Each woman experiences pregnancy differently. It’s a time of physiological changes and months of anticipation, planning, and preparation. However, for women who are serving time behind bars, it can be a very isolating experience. There is a stigma around women who have been convicted of crimes, and their needs are often overlooked while they are serving a sentence. Luckily, women of the Minnesota Prison Doula Project are here to advocate for and support this underserved population.
The Minnesota Prison Doula Project started in 2008 with a mission to provide pregnancy and parenting support for incarcerated women. Trained doulas provide birth support as well as group-based and individual education to pregnant women and mothers. The goal is to nurture healthy mother-child relationships and increase parenting confidence and skills. Currently the project is operating in seven facilities in Minnesota. They have been working under the University of Minnesota Foundation, but will soon be launching their own independent nonprofit organization called The Ostara Initiative.

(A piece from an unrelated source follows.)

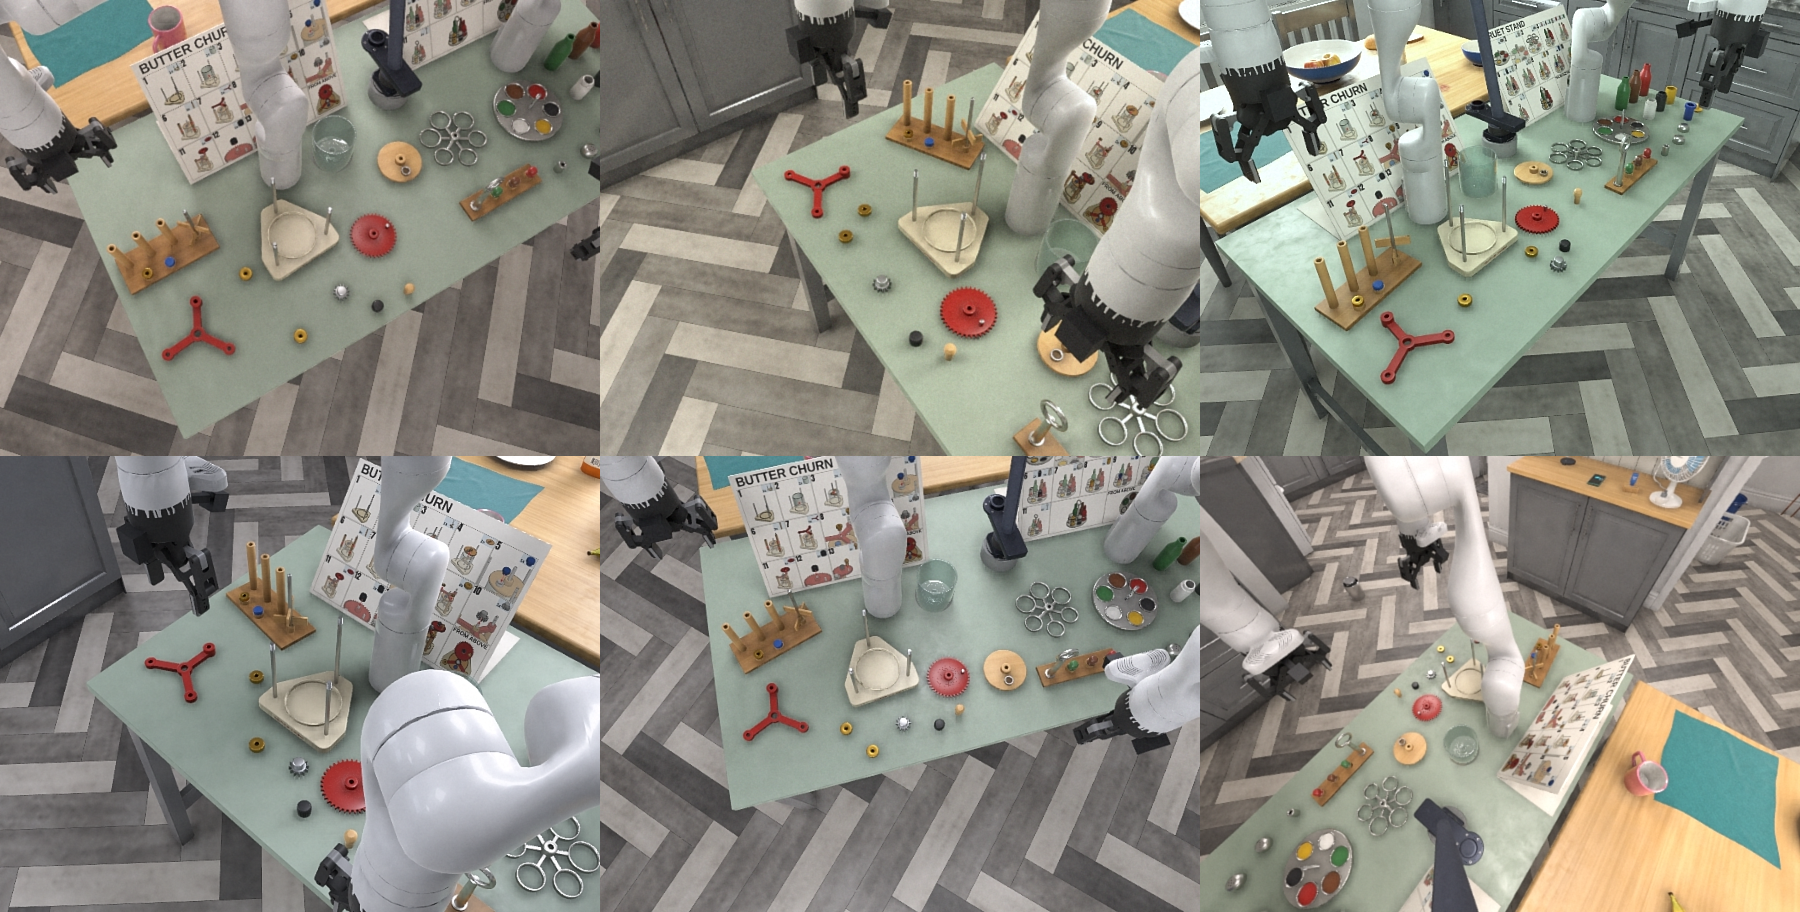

NMF granted the Minnesota Prison Doula Project $20,000 to partner with the Beltrami County Jail and Beltrami County Health and Human Services to create pregnancy and parenting education and support for incarcerated women and girls. The program offers weekly individual and group-based learning opportunities that are evidence-informed and have been proven effective with incarcerated mothers in other regions of Minnesota.
Doula Emily Lindell partners with the Prison Doula Project in Beltrami County. She visits the Beltrami County Jail every Monday and Friday with Jenny Greenleaf, a mentor with the Prison Doula Project. On Mondays, Emily and Jenny hold one-on-one meetings with inmates, and on Fridays they lead a small group about parenting. Although they only see two to four inmates at a time, these women show up weekly and look forward to sharing their feelings and experiences with the community they are creating together. “This is a starting point to support women and break the cycle of addiction,” says Jenny. “I don’t think these women realize that we are just as grateful for them as they are for us.”
Every inmate’s experience is unique and complex. Many incarcerated women are victims of their circumstances, which may include abuse, poverty, and addiction. To uplift these women and help create a new path for themselves and their children, it’s important to meet them where they are and provide them with resources and a sense of hope. What happens in the home makes a dramatic impact on the trajectory of a child’s life, and the Minnesota Prison Doula Project believes healthy children who become responsible adults are raised by empowered mothers.
“We are so proud of the work Emily and Jenny are doing with this group at the Beltrami County Jail,” says founder of the Minnesota Prison Doula Project, Erica Gerrity. “We will be directing more resources to their program because their work in this region is so needed.”